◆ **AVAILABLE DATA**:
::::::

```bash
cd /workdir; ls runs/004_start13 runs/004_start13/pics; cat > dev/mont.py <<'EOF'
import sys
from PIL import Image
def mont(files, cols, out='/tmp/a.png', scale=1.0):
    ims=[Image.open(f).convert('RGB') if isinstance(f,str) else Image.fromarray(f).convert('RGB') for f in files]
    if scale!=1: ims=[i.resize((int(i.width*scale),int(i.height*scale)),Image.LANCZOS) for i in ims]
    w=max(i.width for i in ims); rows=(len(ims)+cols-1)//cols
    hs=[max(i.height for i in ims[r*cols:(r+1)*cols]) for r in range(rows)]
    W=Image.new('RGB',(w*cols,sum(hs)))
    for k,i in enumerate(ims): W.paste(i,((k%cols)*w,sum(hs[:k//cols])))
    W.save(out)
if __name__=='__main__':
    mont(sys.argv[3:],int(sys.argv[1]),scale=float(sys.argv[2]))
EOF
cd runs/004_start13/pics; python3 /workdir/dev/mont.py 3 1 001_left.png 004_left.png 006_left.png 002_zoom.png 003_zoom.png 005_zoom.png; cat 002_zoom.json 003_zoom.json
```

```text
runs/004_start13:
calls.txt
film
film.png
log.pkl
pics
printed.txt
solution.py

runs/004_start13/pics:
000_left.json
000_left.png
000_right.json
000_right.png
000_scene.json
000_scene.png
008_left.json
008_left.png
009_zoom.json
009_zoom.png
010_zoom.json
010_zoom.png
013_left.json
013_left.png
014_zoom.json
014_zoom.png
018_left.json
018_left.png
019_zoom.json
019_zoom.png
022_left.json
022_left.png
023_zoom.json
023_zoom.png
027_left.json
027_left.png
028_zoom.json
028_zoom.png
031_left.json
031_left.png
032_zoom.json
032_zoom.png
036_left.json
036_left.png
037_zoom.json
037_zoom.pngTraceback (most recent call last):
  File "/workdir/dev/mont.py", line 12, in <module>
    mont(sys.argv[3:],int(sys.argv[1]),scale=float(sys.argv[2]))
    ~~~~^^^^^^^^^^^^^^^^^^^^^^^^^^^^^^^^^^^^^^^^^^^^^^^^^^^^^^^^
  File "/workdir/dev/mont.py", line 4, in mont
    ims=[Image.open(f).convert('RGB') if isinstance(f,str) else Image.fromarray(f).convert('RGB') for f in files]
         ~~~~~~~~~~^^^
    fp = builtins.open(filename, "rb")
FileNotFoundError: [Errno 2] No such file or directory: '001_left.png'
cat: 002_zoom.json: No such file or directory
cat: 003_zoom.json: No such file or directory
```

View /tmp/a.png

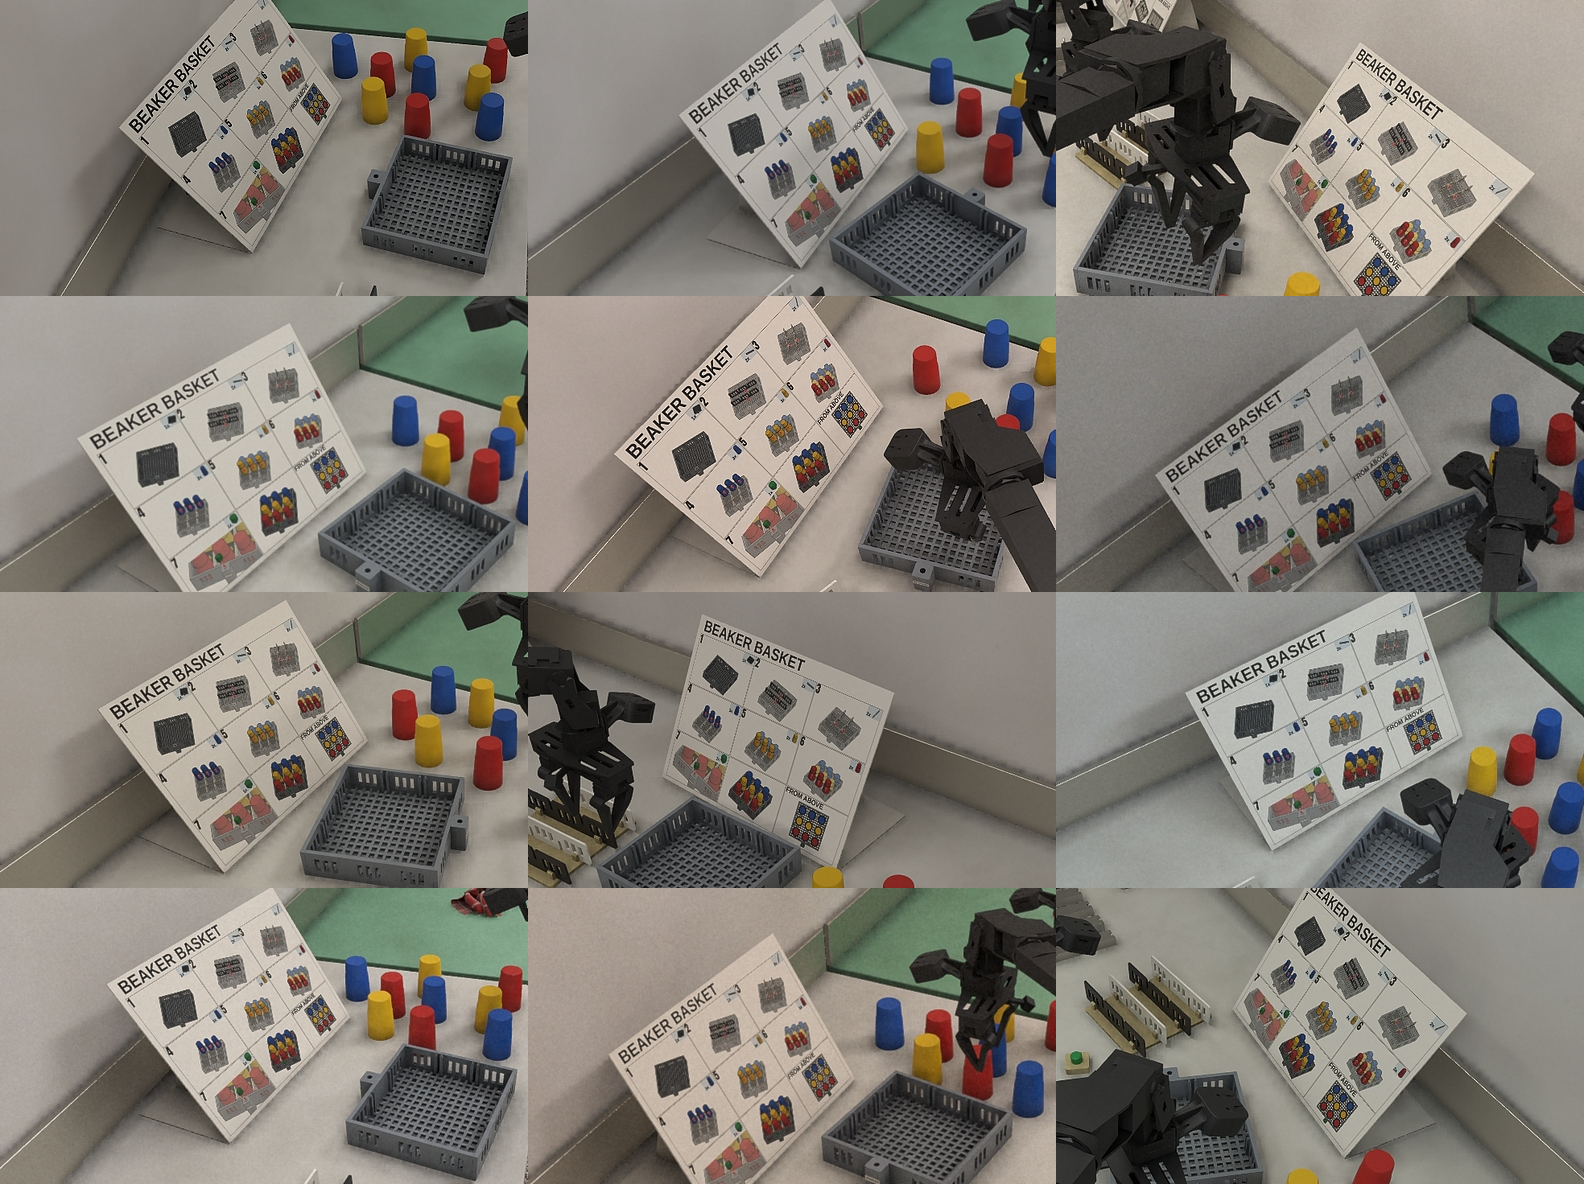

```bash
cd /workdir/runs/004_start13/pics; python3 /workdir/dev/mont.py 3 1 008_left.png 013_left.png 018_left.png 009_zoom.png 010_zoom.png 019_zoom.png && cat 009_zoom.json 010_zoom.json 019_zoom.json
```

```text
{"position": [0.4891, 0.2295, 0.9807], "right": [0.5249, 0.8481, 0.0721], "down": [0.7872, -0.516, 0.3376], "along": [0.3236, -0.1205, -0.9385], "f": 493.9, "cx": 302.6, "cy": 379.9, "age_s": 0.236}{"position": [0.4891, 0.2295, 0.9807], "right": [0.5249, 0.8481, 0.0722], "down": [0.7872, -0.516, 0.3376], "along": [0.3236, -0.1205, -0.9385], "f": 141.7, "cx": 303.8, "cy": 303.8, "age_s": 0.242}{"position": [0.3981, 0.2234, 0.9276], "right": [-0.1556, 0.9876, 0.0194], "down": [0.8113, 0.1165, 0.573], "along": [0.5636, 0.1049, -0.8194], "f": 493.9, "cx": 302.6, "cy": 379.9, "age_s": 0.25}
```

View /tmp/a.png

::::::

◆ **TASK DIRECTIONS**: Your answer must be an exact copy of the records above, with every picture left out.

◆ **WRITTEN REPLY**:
```bash
cd /workdir; ls runs/004_start13 runs/004_start13/pics; cat > dev/mont.py <<'EOF'
import sys
from PIL import Image
def mont(files, cols, out='/tmp/a.png', scale=1.0):
    ims=[Image.open(f).convert('RGB') if isinstance(f,str) else Image.fromarray(f).convert('RGB') for f in files]
    if scale!=1: ims=[i.resize((int(i.width*scale),int(i.height*scale)),Image.LANCZOS) for i in ims]
    w=max(i.width for i in ims); rows=(len(ims)+cols-1)//cols
    hs=[max(i.height for i in ims[r*cols:(r+1)*cols]) for r in range(rows)]
    W=Image.new('RGB',(w*cols,sum(hs)))
    for k,i in enumerate(ims): W.paste(i,((k%cols)*w,sum(hs[:k//cols])))
    W.save(out)
if __name__=='__main__':
    mont(sys.argv[3:],int(sys.argv[1]),scale=float(sys.argv[2]))
EOF
cd runs/004_start13/pics; python3 /workdir/dev/mont.py 3 1 001_left.png 004_left.png 006_left.png 002_zoom.png 003_zoom.png 005_zoom.png; cat 002_zoom.json 003_zoom.json
```

```text
runs/004_start13:
calls.txt
film
film.png
log.pkl
pics
printed.txt
solution.py

runs/004_start13/pics:
000_left.json
000_left.png
000_right.json
000_right.png
000_scene.json
000_scene.png
008_left.json
008_left.png
009_zoom.json
009_zoom.png
010_zoom.json
010_zoom.png
013_left.json
013_left.png
014_zoom.json
014_zoom.png
018_left.json
018_left.png
019_zoom.json
019_zoom.png
022_left.json
022_left.png
023_zoom.json
023_zoom.png
027_left.json
027_left.png
028_zoom.json
028_zoom.png
031_left.json
031_left.png
032_zoom.json
032_zoom.png
036_left.json
036_left.png
037_zoom.json
037_zoom.pngTraceback (most recent call last):
  File "/workdir/dev/mont.py", line 12, in <module>
    mont(sys.argv[3:],int(sys.argv[1]),scale=float(sys.argv[2]))
    ~~~~^^^^^^^^^^^^^^^^^^^^^^^^^^^^^^^^^^^^^^^^^^^^^^^^^^^^^^^^
  File "/workdir/dev/mont.py", line 4, in mont
    ims=[Image.open(f).convert('RGB') if isinstance(f,str) else Image.fromarray(f).convert('RGB') for f in files]
         ~~~~~~~~~~^^^
    fp = builtins.open(filename, "rb")
FileNotFoundError: [Errno 2] No such file or directory: '001_left.png'
cat: 002_zoom.json: No such file or directory
cat: 003_zoom.json: No such file or directory
```

View /tmp/a.png


```bash
cd /workdir/runs/004_start13/pics; python3 /workdir/dev/mont.py 3 1 008_left.png 013_left.png 018_left.png 009_zoom.png 010_zoom.png 019_zoom.png && cat 009_zoom.json 010_zoom.json 019_zoom.json
```

```text
{"position": [0.4891, 0.2295, 0.9807], "right": [0.5249, 0.8481, 0.0721], "down": [0.7872, -0.516, 0.3376], "along": [0.3236, -0.1205, -0.9385], "f": 493.9, "cx": 302.6, "cy": 379.9, "age_s": 0.236}{"position": [0.4891, 0.2295, 0.9807], "right": [0.5249, 0.8481, 0.0722], "down": [0.7872, -0.516, 0.3376], "along": [0.3236, -0.1205, -0.9385], "f": 141.7, "cx": 303.8, "cy": 303.8, "age_s": 0.242}{"position": [0.3981, 0.2234, 0.9276], "right": [-0.1556, 0.9876, 0.0194], "down": [0.8113, 0.1165, 0.573], "along": [0.5636, 0.1049, -0.8194], "f": 493.9, "cx": 302.6, "cy": 379.9, "age_s": 0.25}
```

View /tmp/a.png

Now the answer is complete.